Когда я, вернувшись из Подвысокого, не столько приступил, сколько подступил к работе над материалами, постепенно сложившимися в эту книгу, нашелся «болельщик», уже не давший мне отложить в сторону ни одной страницы и постоянно подогревавший идею написания «Зеленой брамы». Не скрою, некоторые товарищи-литераторы не то чтоб отговаривали, но мягко советовали мне продолжать тихо и спокойно сочинять песни, писать лирические стихи и не лезть, во-первых, в прозу, а во-вторых,— в зону истории, именуемую 1941 годом: под силу ли тебе...
Но мой «болельщик» при каждой встрече интересовался, как продвигаются дела, настаивал, нажимал, проверял — что уже сделано...
Этим контролером стал Константин Симонов, товарищ юности, и в общем-то всей жизни.
Мы на второй день войны выехали на разные фронты, но с одинаковыми предписаниями: «Для выполнения специального задания правительства» (такой текст на бланке остался, видимо, от прежних времен и командировок), а перед тем, как рассказано на первой странице симоновской книги «Разные дни войны», вместе ходили в райком и получили партийные билеты...
При выезде на Южный фронт корреспондент «Красной звезды» Симонов записал в дневнике: «Долматовского видели в последний раз четвертого августа...»
Симонов провел на Южном фронте немало трудных дней, был в осажденной Одессе и вблизи тех мест, где завершалась трагедия 6-й и 12-й армий, но с внешней стороны кольца... Он рассказывал мне в январе 1942 года, когда мы наконец свиделись, что надеялся найти мой след, многих спрашивал, даже хотел пробраться в 6-ю армию, но ее уже не существовало... Ведь помимо задания редактора, он выполнял еще просьбу моей мамы...
В дальнейшем мы не раз встречались на фронте — в Сталинграде, на Курской дуге, на Днепре, при освобождении Польши и наконец в Берлине, не только на пылающих улицах, но и в здании инженерного училища в Карлсхорсте, при подписании капитуляции.
Многое мы видели и пережили вместе, а все же разлука сорок первого года особенно сблизила, навсегда осталась самым памятным для нас периодом нашего товарищества и постоянной темой для воспоминаний.
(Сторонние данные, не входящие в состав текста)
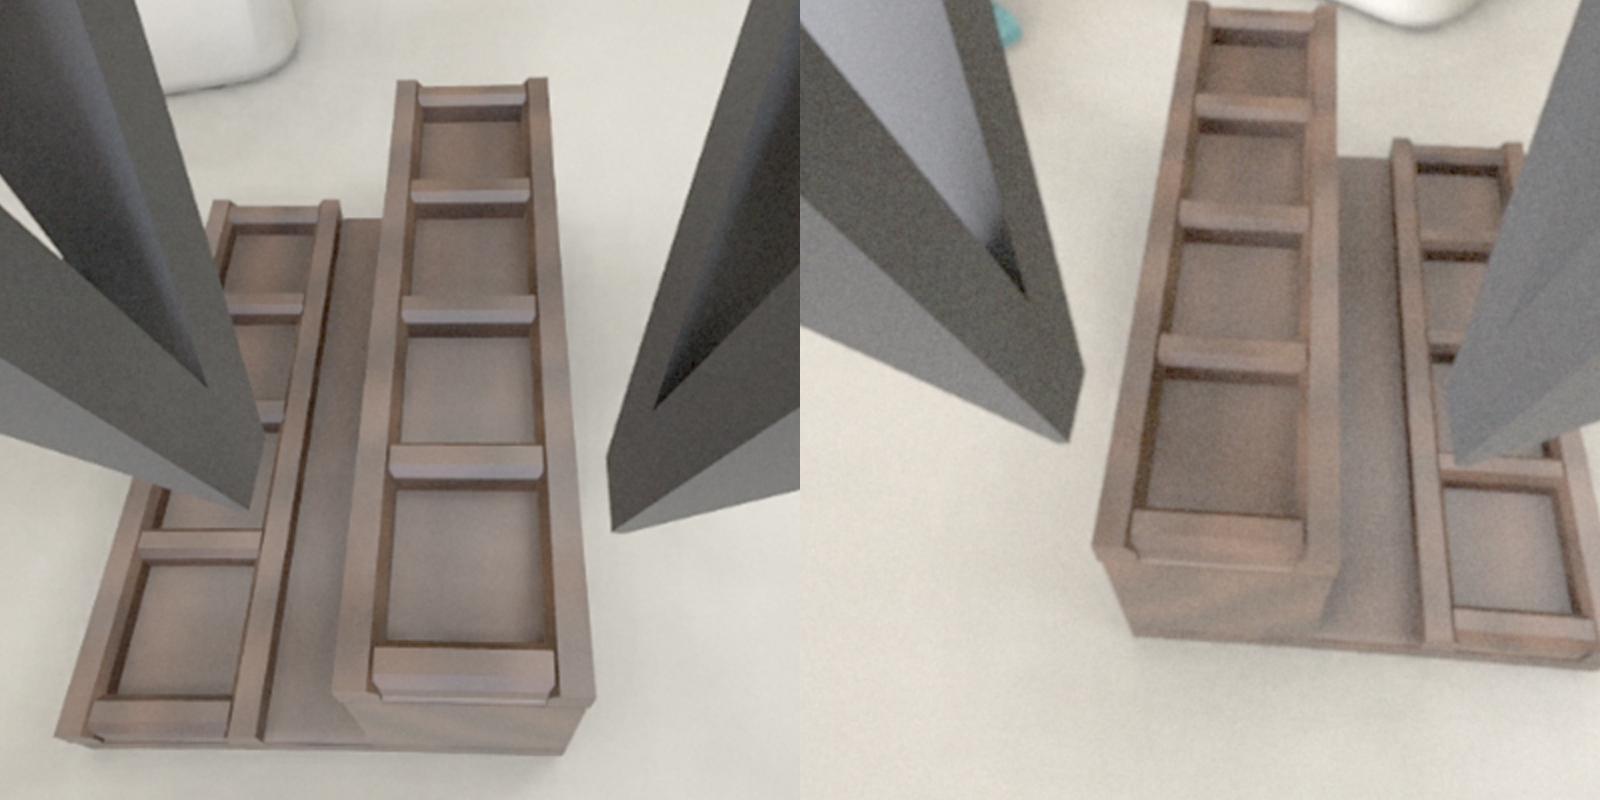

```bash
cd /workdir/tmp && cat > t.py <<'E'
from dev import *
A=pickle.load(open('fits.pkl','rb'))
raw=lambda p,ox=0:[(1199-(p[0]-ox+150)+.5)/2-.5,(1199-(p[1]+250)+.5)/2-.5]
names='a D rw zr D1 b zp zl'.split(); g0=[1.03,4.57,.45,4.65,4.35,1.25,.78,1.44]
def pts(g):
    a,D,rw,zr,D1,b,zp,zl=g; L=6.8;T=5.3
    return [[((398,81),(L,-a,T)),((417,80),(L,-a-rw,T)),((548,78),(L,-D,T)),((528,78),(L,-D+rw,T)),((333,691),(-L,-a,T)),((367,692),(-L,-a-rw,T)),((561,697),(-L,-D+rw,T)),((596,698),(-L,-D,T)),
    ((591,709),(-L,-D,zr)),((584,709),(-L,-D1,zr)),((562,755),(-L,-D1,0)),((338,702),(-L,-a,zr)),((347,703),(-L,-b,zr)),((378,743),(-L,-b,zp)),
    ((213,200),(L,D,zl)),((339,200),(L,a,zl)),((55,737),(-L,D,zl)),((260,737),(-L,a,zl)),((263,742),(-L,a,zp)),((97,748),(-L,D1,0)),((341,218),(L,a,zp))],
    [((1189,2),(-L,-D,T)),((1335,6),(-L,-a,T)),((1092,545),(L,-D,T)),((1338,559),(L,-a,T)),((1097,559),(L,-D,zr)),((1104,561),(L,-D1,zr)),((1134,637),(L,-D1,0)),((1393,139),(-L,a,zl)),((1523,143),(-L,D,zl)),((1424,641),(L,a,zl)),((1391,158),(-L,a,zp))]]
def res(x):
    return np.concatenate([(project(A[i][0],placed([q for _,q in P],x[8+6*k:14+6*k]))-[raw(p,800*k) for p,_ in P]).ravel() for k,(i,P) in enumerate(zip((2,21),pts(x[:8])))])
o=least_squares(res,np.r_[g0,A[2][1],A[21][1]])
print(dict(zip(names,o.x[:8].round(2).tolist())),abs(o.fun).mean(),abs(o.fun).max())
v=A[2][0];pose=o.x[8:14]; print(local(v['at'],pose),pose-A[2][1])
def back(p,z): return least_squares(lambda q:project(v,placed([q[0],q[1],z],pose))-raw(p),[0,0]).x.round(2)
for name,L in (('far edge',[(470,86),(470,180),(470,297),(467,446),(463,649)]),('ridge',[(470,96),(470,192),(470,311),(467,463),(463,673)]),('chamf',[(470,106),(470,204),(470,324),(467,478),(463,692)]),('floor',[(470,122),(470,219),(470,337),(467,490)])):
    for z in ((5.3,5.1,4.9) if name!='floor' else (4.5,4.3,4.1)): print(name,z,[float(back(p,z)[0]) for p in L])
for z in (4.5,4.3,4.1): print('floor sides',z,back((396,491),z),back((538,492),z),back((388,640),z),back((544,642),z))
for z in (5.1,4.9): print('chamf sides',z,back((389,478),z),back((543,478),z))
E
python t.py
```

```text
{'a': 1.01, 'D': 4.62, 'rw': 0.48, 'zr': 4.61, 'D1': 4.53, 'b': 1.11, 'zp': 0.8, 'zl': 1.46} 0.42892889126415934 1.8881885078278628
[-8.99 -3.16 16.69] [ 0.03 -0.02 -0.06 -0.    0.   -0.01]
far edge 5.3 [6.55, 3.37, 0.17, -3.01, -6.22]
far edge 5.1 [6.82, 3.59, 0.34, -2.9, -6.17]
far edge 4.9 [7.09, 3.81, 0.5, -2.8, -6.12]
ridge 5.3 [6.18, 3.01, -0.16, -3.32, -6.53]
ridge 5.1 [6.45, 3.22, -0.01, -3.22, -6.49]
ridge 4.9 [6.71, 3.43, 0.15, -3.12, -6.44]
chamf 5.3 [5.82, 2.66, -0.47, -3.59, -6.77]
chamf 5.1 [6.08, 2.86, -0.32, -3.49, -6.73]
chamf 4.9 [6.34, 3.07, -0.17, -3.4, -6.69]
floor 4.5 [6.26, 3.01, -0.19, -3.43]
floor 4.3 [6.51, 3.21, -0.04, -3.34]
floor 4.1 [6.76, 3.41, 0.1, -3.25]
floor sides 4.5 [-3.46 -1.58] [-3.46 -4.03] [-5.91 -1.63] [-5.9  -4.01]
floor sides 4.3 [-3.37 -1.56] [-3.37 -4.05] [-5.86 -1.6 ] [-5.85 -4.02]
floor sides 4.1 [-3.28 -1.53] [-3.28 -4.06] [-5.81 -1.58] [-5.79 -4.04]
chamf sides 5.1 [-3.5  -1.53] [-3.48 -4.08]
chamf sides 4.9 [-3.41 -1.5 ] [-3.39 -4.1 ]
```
Симонов говаривал о моей браме и Уманской яме чаще, чем я, потому я не удивился, когда в июне 1979 года получил от него письмо, в котором были такие строки:
«Вроде мы с тобой работаем, я тоже начал кое-что царапать. Насчет Уманской ямы — когда вернусь в Москву, м. б. покажу тебе интересные для тебя материалы. Донесения, цифры вышедших и пр. и пр., от чего волосы дыбом. Все это и персональное тоже. Это у меня собралось в связи с большим архивным материалом, который я хотел использовать для книги «Разные дни войны»...»
Письмо пришло из Гурзуфа, из санатория. Я с нетерпением ждал возвращения товарища в Москву, но вернулся он не домой, а в больницу, из которой ему не суждено было выйти.
Оказалась последней и наша встреча в больнице.
Мы провели вместе день в щемящих душу воспоминаниях, в упрямых спорах с примирительными эпилогами, утешались не очень веселыми шутками, делились планами. Симонов накануне успел прочитать начальные главы моей «Зеленой брамы» и накидал мне ворох замечаний и поправок, как это было принято в нашем литературном общении.
— Как выздоровлю, притащу тебе мои записи, цитаты из архивных фолиантов. Я собрал много всего про Южный фронт, о нем ведь почти ничего не знают. Для тебя не будет открытий, а все же пригодится в хозяйстве.
Расставание наше не было сентиментальным, Симонов умел жестко переходить на деловой тон:
— Если операция пройдет неудачно, тебе трудно будет найти мои записи. Ориентируйся на заголовок «Южный фронт».
При таких оборотах больничного разговора положено ругаться или отшучиваться, но не удалось ни то, ни другое — заглянула недовольная сестра со шприцем, да и время вышло. Я понуро брел по опустелым коридорам, повторяя как заклятие: только бы обошлось.
Но беда нагрянула очень скоро.
Удар был слишком тяжел, чтобы мне явиться к его близким и попросить разрешения покопаться в заметках и записках. Начало свой отсчет другое время, уже без Константина Симонова, и трудно понять, то ли я остался на платформе, а он уехал, то ли уехал я, на платформе остался он...
Подвалило еще горестей, намело сугробы. Время отталкивало меня, и поболее трех лет должно было пронестись, пока я набрался духу и решился войти в безжизненную квадратуру его рабочего кабинета.
Меня оставили одного, я склонился над бескрайней пустыней его стола. Записки сложены в тяжеленные, прямоугольные, как бетонные блоки, картонные папки.
Развязываю тесемки, начинаю путешествие по дороге, пройденной за меня старым и верным товарищем.